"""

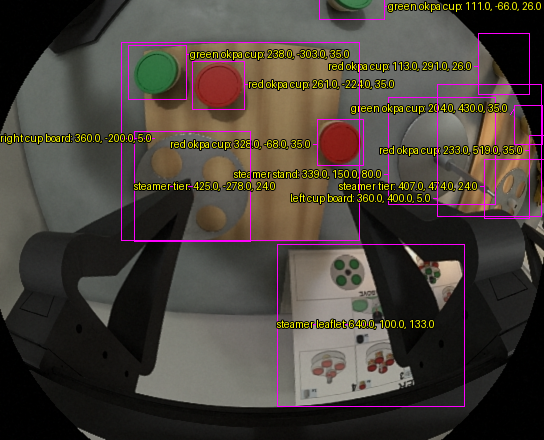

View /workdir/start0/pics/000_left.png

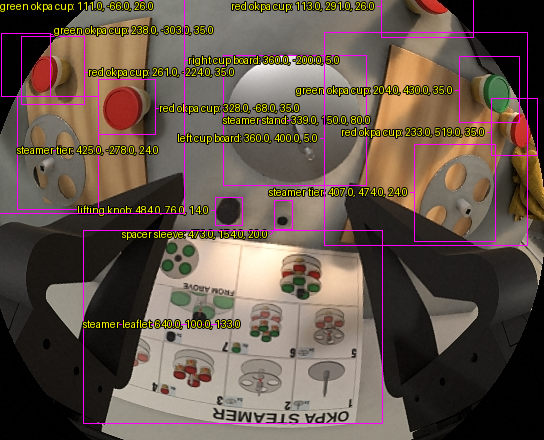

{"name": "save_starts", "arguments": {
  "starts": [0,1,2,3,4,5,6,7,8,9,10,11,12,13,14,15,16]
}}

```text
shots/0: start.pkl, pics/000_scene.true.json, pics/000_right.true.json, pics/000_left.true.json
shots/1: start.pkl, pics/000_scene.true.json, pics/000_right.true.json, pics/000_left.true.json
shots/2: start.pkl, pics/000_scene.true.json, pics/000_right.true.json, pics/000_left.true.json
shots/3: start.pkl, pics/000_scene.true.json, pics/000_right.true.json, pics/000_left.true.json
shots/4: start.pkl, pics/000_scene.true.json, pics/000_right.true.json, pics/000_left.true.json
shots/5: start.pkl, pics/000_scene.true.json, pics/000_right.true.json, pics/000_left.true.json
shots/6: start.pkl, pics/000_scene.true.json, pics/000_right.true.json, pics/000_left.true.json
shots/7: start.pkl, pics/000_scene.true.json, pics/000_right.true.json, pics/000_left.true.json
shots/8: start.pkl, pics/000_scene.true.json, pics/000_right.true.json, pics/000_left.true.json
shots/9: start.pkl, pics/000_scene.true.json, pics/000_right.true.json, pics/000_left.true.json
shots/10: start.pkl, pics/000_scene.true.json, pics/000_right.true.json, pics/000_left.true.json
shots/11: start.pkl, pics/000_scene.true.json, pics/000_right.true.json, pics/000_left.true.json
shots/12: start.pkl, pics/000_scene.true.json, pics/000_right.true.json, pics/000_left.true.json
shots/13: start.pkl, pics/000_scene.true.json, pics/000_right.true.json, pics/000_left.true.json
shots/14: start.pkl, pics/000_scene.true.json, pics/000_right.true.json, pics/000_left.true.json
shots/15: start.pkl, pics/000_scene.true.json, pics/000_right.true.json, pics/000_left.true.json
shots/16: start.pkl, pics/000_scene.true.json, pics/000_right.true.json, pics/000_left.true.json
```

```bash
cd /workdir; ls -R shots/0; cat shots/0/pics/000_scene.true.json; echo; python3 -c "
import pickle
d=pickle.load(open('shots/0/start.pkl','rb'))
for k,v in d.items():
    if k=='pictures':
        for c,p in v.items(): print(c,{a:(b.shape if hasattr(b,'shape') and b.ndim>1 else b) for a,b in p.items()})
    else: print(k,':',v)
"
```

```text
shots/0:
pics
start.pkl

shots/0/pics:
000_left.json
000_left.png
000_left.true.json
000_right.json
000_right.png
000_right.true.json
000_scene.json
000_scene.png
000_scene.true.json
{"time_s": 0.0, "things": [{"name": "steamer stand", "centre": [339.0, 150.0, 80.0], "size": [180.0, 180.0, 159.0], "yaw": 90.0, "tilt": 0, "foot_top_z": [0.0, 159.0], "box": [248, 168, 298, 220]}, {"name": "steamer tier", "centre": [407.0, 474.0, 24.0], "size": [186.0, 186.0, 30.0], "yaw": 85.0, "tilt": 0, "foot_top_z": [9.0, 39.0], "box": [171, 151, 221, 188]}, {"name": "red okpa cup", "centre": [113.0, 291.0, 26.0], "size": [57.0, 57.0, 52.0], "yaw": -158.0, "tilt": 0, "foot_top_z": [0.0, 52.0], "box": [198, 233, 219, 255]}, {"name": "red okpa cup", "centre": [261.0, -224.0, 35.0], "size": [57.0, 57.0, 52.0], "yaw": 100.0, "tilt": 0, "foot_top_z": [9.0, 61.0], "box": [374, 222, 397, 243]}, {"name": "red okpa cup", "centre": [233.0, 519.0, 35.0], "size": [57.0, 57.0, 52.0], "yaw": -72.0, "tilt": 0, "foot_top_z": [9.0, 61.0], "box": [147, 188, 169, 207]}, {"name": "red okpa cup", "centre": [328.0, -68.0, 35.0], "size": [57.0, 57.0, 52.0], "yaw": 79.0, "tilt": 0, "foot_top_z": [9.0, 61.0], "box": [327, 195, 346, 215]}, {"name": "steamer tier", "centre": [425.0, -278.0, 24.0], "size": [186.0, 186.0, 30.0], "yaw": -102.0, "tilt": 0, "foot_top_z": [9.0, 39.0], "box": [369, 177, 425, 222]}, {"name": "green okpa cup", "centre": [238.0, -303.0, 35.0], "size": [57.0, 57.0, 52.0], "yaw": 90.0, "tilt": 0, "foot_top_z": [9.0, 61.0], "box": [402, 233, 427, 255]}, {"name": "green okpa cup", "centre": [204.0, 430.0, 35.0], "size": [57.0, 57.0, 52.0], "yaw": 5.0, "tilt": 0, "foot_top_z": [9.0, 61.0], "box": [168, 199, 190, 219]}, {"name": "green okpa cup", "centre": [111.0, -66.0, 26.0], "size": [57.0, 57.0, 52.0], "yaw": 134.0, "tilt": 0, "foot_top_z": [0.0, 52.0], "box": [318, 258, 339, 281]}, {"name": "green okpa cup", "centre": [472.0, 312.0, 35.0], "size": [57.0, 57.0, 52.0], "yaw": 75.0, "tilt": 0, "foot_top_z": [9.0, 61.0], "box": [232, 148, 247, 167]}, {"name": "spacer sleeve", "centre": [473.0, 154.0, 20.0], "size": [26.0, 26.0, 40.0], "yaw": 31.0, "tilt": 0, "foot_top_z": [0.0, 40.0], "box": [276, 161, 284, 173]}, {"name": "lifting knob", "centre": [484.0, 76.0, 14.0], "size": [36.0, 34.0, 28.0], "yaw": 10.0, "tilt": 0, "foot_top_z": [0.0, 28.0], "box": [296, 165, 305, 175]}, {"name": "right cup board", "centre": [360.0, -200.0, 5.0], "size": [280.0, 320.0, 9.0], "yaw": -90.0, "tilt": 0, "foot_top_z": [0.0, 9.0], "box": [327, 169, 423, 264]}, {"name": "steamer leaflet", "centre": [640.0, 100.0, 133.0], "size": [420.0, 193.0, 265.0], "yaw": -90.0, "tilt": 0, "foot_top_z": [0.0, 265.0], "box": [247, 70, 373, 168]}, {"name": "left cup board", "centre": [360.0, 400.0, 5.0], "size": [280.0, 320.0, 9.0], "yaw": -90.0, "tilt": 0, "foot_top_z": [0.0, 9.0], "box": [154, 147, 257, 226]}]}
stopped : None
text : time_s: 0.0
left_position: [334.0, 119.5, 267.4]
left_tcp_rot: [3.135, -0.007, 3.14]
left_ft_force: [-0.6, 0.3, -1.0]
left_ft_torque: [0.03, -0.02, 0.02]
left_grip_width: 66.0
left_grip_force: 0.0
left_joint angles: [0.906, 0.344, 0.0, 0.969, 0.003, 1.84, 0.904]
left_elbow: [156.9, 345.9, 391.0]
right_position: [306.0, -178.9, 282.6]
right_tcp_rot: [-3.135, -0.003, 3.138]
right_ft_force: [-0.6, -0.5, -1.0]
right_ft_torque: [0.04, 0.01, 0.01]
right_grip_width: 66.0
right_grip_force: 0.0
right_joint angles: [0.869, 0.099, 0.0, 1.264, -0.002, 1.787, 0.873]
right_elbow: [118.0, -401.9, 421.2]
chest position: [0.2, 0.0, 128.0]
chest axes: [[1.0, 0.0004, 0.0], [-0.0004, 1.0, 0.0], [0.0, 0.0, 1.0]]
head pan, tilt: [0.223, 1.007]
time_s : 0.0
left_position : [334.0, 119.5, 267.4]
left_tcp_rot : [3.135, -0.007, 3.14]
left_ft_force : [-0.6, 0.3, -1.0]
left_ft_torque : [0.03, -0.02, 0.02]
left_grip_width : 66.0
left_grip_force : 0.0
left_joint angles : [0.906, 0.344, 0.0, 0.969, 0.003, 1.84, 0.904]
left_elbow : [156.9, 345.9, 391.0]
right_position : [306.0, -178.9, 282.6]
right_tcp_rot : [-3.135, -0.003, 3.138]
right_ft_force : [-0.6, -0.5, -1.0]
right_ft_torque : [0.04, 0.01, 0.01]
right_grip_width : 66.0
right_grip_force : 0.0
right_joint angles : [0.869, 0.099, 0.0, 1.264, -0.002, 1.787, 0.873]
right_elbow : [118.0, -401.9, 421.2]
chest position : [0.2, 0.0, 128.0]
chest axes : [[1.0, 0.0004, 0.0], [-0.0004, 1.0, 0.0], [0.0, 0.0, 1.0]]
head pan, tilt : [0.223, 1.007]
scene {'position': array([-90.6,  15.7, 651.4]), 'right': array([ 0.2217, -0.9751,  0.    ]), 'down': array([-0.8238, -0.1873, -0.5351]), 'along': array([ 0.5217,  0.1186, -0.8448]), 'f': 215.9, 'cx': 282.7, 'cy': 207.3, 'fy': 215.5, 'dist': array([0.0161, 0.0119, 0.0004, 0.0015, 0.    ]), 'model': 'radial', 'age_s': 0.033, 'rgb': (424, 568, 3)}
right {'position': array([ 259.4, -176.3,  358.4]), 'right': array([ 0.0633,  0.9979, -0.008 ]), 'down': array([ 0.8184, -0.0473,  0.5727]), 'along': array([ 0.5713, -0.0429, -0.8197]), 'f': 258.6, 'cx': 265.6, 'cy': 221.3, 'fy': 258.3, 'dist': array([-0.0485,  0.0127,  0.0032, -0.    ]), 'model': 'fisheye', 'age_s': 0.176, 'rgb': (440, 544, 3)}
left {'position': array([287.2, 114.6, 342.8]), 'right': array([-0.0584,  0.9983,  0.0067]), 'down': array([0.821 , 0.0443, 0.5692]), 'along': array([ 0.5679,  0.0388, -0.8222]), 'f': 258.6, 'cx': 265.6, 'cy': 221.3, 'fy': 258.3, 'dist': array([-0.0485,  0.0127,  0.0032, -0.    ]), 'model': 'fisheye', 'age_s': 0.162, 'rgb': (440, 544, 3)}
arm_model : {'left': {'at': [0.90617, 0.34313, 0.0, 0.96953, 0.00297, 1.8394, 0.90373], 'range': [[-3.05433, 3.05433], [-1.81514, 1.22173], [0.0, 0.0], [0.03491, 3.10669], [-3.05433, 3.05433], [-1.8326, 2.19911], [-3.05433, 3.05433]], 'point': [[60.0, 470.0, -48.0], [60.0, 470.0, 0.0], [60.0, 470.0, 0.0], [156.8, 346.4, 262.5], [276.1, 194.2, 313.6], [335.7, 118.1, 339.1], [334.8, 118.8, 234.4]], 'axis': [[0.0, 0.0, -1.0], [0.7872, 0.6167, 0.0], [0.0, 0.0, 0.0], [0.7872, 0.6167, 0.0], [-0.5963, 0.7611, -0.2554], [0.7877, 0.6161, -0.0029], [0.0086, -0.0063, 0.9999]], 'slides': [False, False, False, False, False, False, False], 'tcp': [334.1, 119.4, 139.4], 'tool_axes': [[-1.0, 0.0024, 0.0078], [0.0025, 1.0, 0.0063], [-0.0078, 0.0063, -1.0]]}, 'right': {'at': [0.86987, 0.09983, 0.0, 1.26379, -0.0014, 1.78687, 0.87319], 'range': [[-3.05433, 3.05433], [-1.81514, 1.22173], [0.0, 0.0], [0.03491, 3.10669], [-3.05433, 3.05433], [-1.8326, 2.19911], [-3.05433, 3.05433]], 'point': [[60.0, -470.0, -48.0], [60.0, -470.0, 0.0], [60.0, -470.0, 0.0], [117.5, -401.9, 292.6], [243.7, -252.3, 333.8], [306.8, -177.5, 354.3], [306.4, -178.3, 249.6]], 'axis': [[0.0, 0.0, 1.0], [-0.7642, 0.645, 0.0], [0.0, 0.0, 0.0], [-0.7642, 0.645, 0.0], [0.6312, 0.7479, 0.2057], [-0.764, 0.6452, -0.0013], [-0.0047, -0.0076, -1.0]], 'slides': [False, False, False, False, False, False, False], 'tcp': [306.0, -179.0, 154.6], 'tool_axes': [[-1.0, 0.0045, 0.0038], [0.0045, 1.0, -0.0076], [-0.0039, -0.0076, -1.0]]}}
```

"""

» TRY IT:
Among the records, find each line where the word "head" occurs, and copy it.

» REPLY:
head pan, tilt: [0.223, 1.007]
head pan, tilt : [0.223, 1.007]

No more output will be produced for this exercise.